Denise Scott uses her award-presenting to call out the Logies for only having one woman in the Logie Hall of Fame, saying that she had stumbled into the men’s toilets earlier in the nightm “and here I was in a room full of men, and I thought, where am I – the Logies hall of fame?”

Comedian Julia Morris also gives the night a genuinely funny moment when she announces the winner of the most popular entertainment program before she had read the list of nominees, looking genuinely mortified upon realising her gaffe.

There are calls on social media for her to host next year.

The winner of both most popular new talent and most outstanding newcomer, Miranda Tapsell, seems to have put a lot of thought into her acceptance speech and gives the evening one of its few meaningful moments.

“Put more beautiful people of colour on TV,” she says. “Connect viewers in ways that transcend race and unite us. That’s the real team Australia.”

She gets a standing ovation.

I keep getting distracted, though, by two men, journalists, sitting next to me, who have been fighting all night. “Why are you so tired?” “Don’t you know how to edit?” “Do you know how rude you are when you speak to me like that?”

As the evening draws to a close, Gold Logie winner Carrie Bickmore, of The Project, uses her acceptance speech to raise awareness of brain cancer. Speaking of her husband who died of the illness, she places a beanie on her head in his honour as she highlights a lack of funding for research into the disease.

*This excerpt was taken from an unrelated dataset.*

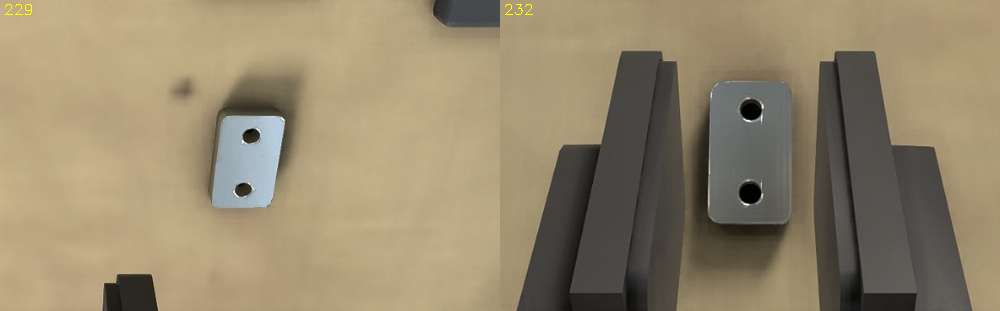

“I want to get the nation talking about brain cancer. It receives next to no funding, which is ludicrous because without funding more people are going to die,” Bickmore says.

Eight out of 10 people diagnosed with brain cancer would die from it, she says.

It’s easy to see why moments like Bickmore’s and Tapsell’s receive such praise. They’re rare on a night so chaotic, and where media time with the celebrities is so short and the glitz and glamour of the night is so in-your-face.

But I also get the sense that many of the women, in particular, are aware of the lack of diversity in television and the need to encourage and promote women beyond “best newcomer”’ status and into the “hall of fame”. They’re willing to use their celebrity to point out the inequality they’ve had to fight through to succeed.

These are the stories that make the night worth celebrating.